5 Questions: Andy Butler

Nathan Beard, Lara Chamas, Caroline Garcia, Steven Rhall, Hari Sivanesan, Priya Srinivasan, TextaQueen.
Curated by Andy Butler.  

We talk to Andy Butler about his upcoming exhibition, ‘Always There and All A Part’.
Developed from a six month Emerging Curatorial Mentorship at BLINDSIDE, ‘Always There and All A Part’ is showing from 6–22 December 2017. The opening night is Thursday 7 December, 6pm – 8pm.

Departures Detail 2.jpg

The Emerging Curatorial Mentorship program piloted this year at BLINDSIDE.  What was involved in the process and development of the exhibition?
The Emerging Curatorial Mentorship program has been an overwhelmingly positive experience for me. I was given a modest budget that was enough to execute an ambitious project, alongside mentorship from curator Emily Cormack. Emily was previously the curator at Gertrude Contemporary, she curated Primavera at the MCA last year, and is curating the TarraWarra Biennial for next year. She really pushed me to think critically about the ideas I was bringing to the project, and the ways that I could challenge them and expand on them through an exhibition.
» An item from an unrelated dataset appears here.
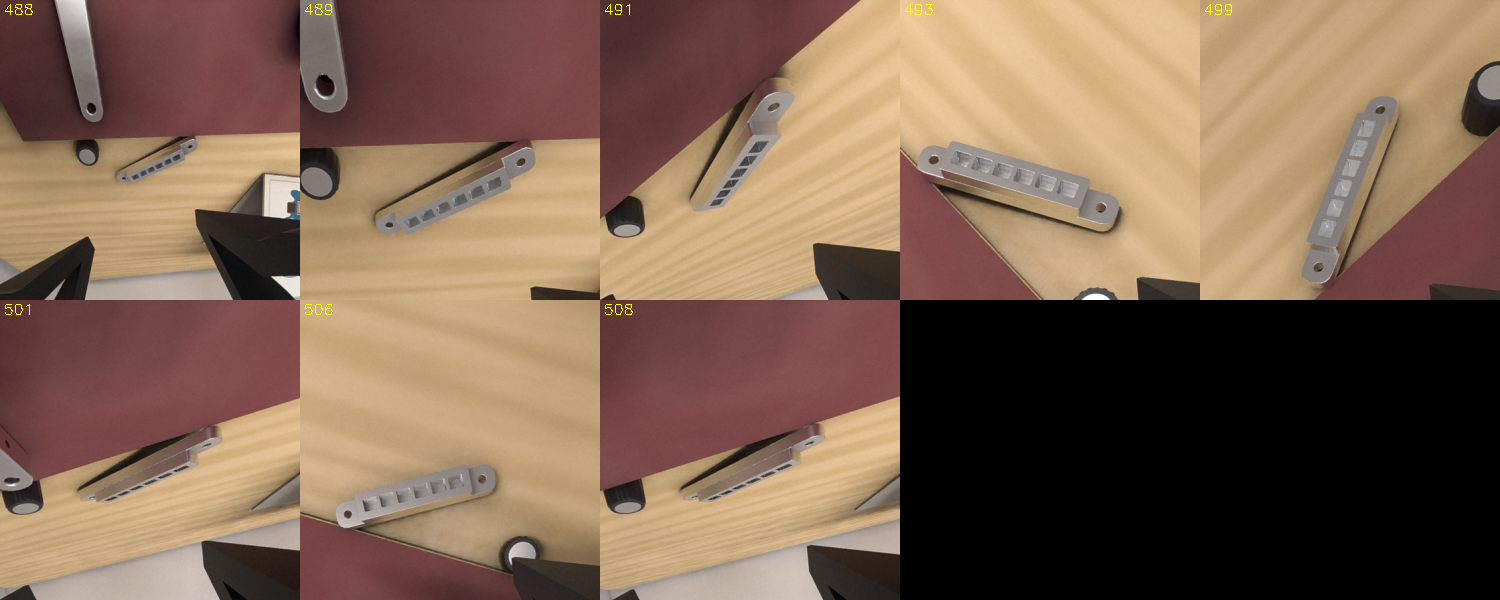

I came to the mentorship with ideas and concepts about Whiteness in the arts that I’d developed through my writing practice. An article I had published by Overland was the beginning of a set of different projects to explore this theme.

Your exhibition is framed as a critique of institutional Whiteness and structural racism in the Arts sector. How have you seen this manifest itself?
The arts ecology works holistically to exclude minority groups through its culturally homogenous distribution of power. There is an implicit racial hierarchy evident in the sheer lack of non-White bodies in the industry. By large, the arts sector exists within a privileged bubble of participants and audiences who are quite removed from the actual ethnic and cultural demography that exists in the general Australian population.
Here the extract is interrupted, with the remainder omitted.